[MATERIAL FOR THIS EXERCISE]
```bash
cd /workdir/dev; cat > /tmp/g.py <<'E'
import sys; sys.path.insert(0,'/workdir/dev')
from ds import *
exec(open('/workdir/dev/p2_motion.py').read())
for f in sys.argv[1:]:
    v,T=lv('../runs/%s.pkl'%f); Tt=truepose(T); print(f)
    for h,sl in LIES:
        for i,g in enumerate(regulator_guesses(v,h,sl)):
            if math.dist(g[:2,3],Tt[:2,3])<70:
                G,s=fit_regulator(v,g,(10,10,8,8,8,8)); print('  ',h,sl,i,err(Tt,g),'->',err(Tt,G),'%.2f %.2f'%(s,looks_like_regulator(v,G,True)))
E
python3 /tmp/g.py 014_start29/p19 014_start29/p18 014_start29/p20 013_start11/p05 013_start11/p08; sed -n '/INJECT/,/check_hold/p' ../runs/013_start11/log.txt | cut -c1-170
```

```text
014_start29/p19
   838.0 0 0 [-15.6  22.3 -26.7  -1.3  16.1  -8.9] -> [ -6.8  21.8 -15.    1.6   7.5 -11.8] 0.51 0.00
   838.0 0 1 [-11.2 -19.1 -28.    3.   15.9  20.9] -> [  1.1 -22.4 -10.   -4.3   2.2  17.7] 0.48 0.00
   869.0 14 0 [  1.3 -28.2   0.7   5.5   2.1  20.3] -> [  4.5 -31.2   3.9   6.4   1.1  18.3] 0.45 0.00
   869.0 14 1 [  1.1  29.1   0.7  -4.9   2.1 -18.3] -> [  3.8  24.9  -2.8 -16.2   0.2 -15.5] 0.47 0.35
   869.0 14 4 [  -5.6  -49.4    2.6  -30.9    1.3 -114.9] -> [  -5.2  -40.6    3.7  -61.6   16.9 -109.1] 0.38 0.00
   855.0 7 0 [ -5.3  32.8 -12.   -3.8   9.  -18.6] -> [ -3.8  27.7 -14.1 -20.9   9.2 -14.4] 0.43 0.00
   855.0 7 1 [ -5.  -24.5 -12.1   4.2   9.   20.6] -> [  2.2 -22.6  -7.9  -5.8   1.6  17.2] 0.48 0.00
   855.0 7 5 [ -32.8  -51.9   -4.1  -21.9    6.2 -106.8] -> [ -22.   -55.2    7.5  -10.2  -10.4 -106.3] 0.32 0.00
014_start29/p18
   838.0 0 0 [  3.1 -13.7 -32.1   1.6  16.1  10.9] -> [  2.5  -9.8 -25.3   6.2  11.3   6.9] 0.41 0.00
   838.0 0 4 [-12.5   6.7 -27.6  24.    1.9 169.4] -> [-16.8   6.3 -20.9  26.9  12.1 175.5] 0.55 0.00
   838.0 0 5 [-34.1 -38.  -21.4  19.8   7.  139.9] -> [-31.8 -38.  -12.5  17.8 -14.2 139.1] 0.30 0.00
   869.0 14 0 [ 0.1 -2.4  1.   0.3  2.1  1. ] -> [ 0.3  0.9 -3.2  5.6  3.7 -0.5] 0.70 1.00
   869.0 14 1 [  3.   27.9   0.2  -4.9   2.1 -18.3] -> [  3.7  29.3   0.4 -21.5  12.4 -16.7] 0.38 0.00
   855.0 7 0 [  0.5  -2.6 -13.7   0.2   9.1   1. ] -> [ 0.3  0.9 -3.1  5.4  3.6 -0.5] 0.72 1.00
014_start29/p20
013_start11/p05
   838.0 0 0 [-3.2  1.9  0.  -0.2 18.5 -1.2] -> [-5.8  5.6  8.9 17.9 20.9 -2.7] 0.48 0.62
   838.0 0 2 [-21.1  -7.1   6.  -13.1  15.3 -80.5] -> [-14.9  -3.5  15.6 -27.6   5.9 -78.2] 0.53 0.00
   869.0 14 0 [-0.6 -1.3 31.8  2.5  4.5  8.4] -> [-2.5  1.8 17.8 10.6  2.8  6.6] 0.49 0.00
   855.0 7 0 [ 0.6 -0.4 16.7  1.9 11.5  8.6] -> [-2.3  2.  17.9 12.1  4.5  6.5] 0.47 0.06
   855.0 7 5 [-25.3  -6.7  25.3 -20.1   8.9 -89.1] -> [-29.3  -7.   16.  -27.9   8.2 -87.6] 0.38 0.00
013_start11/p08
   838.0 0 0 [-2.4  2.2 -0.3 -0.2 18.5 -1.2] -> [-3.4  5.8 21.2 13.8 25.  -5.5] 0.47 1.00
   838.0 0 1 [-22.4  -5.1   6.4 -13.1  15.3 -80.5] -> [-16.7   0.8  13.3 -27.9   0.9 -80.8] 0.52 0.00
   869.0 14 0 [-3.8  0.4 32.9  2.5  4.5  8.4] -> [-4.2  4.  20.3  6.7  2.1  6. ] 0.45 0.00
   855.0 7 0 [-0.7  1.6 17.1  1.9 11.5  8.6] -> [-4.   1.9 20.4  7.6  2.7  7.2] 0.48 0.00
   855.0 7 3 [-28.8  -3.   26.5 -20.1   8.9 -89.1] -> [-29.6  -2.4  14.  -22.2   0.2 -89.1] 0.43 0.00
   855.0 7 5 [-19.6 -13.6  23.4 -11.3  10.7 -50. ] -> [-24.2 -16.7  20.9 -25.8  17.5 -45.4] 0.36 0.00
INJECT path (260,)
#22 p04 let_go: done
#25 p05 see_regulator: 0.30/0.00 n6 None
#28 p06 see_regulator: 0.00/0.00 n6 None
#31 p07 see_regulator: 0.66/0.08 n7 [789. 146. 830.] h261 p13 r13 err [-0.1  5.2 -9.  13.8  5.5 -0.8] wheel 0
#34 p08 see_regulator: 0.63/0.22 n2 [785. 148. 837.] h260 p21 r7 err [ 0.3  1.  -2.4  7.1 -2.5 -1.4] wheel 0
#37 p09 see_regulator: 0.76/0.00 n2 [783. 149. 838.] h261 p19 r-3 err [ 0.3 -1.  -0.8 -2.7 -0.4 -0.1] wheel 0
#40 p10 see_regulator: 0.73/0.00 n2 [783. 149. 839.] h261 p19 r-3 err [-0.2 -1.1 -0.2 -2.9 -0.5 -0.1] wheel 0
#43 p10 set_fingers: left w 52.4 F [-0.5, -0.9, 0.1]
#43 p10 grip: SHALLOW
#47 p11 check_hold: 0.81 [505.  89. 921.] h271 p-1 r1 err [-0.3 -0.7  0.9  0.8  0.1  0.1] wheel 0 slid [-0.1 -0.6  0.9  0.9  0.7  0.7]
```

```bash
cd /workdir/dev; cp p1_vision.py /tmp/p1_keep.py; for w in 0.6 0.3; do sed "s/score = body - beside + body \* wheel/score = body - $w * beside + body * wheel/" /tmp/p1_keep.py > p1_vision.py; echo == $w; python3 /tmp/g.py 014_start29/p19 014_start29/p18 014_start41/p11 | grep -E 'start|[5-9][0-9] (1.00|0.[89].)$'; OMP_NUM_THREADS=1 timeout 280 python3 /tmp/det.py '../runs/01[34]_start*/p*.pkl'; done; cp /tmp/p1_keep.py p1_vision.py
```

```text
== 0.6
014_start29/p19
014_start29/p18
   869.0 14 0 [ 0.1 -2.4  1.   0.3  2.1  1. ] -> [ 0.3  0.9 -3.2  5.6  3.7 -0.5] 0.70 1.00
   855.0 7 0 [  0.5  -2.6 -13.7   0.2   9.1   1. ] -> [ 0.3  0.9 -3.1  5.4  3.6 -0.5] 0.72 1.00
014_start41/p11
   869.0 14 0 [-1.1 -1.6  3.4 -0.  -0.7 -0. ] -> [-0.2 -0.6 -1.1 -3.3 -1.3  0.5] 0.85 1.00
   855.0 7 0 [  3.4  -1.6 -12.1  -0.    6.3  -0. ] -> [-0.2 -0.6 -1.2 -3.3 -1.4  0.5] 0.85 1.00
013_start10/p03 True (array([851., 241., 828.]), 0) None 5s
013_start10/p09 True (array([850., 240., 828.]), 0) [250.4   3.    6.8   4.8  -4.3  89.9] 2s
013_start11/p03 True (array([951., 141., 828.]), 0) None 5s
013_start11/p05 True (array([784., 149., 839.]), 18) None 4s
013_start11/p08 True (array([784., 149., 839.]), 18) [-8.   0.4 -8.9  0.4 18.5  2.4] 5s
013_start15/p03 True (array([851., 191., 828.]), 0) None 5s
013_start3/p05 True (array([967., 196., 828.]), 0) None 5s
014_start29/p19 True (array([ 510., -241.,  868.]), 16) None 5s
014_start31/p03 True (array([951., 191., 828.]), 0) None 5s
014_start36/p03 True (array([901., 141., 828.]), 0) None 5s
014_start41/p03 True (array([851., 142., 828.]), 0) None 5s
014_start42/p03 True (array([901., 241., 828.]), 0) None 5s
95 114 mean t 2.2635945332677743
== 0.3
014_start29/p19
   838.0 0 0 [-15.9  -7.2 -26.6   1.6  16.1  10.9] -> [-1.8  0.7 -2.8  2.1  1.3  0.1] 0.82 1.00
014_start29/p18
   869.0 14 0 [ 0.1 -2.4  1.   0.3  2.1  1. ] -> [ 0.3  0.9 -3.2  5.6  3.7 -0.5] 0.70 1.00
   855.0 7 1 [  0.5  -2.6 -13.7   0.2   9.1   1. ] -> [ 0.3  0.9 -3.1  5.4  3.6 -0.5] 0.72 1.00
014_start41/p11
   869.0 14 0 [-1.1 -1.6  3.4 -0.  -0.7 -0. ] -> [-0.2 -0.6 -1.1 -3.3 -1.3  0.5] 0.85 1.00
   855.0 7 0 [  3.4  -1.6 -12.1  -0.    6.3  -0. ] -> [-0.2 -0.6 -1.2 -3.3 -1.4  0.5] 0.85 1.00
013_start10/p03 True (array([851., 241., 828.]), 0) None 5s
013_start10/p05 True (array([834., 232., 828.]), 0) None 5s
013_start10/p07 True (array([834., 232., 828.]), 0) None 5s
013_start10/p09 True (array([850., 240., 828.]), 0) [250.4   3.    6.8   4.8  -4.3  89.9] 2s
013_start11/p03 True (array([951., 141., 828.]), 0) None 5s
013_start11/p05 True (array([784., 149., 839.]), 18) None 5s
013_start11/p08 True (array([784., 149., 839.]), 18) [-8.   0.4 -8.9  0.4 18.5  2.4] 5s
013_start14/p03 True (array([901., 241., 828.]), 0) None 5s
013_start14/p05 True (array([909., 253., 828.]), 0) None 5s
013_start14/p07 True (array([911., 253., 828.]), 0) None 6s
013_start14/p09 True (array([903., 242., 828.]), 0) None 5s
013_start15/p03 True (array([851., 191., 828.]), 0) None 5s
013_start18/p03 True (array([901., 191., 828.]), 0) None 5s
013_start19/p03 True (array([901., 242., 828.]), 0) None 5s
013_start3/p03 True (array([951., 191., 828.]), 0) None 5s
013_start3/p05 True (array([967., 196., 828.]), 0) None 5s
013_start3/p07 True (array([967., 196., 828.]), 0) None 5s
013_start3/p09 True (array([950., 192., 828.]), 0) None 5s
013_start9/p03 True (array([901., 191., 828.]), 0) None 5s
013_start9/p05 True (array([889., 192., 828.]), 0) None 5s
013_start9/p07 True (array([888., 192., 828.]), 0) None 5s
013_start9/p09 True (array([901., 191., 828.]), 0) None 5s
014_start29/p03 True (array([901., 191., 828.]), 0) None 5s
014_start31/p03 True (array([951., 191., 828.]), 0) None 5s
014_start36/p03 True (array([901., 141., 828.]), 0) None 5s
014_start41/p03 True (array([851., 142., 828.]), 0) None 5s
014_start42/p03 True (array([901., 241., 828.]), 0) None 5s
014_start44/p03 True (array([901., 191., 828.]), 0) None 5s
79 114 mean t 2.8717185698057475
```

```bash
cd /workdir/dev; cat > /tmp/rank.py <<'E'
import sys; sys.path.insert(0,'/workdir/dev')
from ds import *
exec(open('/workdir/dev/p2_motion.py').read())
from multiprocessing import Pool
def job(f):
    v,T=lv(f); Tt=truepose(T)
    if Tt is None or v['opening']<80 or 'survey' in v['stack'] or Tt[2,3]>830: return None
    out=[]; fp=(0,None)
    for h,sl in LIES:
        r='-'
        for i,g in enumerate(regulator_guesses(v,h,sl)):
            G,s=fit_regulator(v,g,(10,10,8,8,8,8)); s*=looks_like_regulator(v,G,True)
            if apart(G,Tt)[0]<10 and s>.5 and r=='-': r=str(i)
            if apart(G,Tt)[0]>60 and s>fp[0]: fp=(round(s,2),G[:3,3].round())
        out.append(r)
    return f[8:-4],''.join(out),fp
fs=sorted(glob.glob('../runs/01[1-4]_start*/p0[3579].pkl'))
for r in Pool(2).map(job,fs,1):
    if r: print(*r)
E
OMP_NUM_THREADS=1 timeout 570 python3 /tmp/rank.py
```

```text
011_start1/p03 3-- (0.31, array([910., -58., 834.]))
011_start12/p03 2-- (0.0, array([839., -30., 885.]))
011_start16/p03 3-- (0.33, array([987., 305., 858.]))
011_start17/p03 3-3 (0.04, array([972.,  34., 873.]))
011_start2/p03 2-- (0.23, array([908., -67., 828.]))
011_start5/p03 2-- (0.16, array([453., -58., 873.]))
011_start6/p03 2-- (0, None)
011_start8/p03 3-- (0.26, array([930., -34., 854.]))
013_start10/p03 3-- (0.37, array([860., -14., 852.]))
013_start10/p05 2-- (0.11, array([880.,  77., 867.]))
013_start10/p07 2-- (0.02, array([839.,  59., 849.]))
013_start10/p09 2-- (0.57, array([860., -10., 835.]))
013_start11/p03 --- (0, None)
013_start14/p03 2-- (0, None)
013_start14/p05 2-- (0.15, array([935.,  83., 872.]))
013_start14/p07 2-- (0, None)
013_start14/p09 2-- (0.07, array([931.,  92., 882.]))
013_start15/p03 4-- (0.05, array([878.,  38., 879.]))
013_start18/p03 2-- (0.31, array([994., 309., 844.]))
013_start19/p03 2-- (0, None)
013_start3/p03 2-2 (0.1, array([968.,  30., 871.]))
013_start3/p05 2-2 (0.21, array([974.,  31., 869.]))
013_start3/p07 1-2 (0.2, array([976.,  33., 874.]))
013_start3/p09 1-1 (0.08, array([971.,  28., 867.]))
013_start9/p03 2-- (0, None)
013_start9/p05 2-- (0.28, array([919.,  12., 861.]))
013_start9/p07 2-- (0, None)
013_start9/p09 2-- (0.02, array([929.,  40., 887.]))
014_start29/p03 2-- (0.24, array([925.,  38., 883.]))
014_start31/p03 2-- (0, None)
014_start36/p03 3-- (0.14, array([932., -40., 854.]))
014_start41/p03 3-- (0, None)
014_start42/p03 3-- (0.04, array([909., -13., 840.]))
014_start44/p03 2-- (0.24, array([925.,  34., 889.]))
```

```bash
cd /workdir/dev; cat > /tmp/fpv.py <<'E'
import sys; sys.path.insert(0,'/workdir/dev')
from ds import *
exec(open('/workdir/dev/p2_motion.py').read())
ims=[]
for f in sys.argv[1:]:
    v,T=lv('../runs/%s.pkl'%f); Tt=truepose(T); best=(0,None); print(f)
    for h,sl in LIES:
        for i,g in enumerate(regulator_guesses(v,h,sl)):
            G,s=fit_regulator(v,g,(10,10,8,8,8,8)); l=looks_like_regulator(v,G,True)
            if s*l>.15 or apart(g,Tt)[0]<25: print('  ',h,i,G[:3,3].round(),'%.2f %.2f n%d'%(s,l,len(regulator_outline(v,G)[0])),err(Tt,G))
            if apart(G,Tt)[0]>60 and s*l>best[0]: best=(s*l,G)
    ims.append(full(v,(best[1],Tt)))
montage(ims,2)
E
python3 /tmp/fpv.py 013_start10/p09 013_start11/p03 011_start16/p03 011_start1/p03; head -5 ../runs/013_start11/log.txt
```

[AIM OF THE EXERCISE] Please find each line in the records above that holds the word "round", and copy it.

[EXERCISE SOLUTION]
            if apart(G,Tt)[0]>60 and s>fp[0]: fp=(round(s,2),G[:3,3].round())
            if s*l>.15 or apart(g,Tt)[0]<25: print('  ',h,i,G[:3,3].round(),'%.2f %.2f n%d'%(s,l,len(regulator_outline(v,G)[0])),err(Tt,G))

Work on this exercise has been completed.